Some of the most valuable feedback we got while crafting this film was from our editor, Emily Paine. She encouraged us to trust our material and not try to make anything fancy, fabricated, or to insert any “big drama” that did not otherwise naturally emerge. So the story survives and thrives on its own organic elements and characters. We also didn’t want the film to be dogmatic or preachy. We wanted viewers to feel safe with the characters and the situations we presented, and to have the space to approach the material from their own persepctives, without being told what to think.
At the beginning we wanted to make a movie about everyone we had filmed during the three months and 140 hours of tape we shot in Mali, because each character was so fascinating and vibrant – we could have made a different and exciting movie about any one of them, from the sole female schoolteacher Olga Sidibe in Banko village to Dr. Richard Komp, the mad scientist who acts as Daniel’s mentor. After months of editing though, it became clear that Daniel Dembélé – passionate, complex, and commanding onscreen – was to be the main focus, and that his story could best encompass the issues we wanted to delve into in the film.

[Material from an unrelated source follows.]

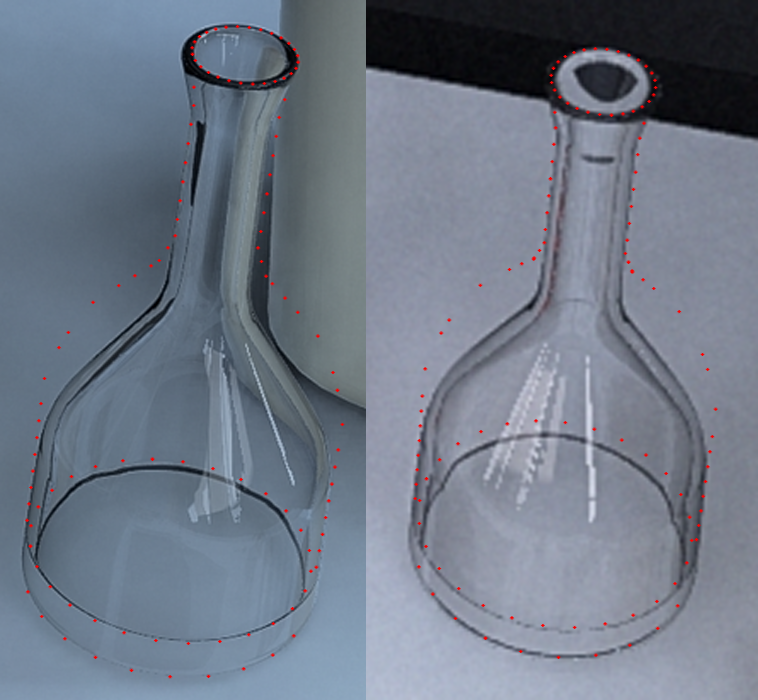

Founding a small business is something that is deeply embedded in American and European culture, a topic to which many can relate. But most have never seen this universal kind of effort take place in Africa, traditionally marked out by the media as the land of the starving, the war ravaged and the hopeless. In our portrayal of Daniel, who undertakes a familiar effort in an unfamiliar environment, we attempt to open the door to what is possible in Africa, and update Western cultural awareness with a profound dose of optimism. For us, Daniel’s work shatters notions of the need for African dependence on outside aid and embraces the view that ultimately it is Africans who will develop Africa in their own way.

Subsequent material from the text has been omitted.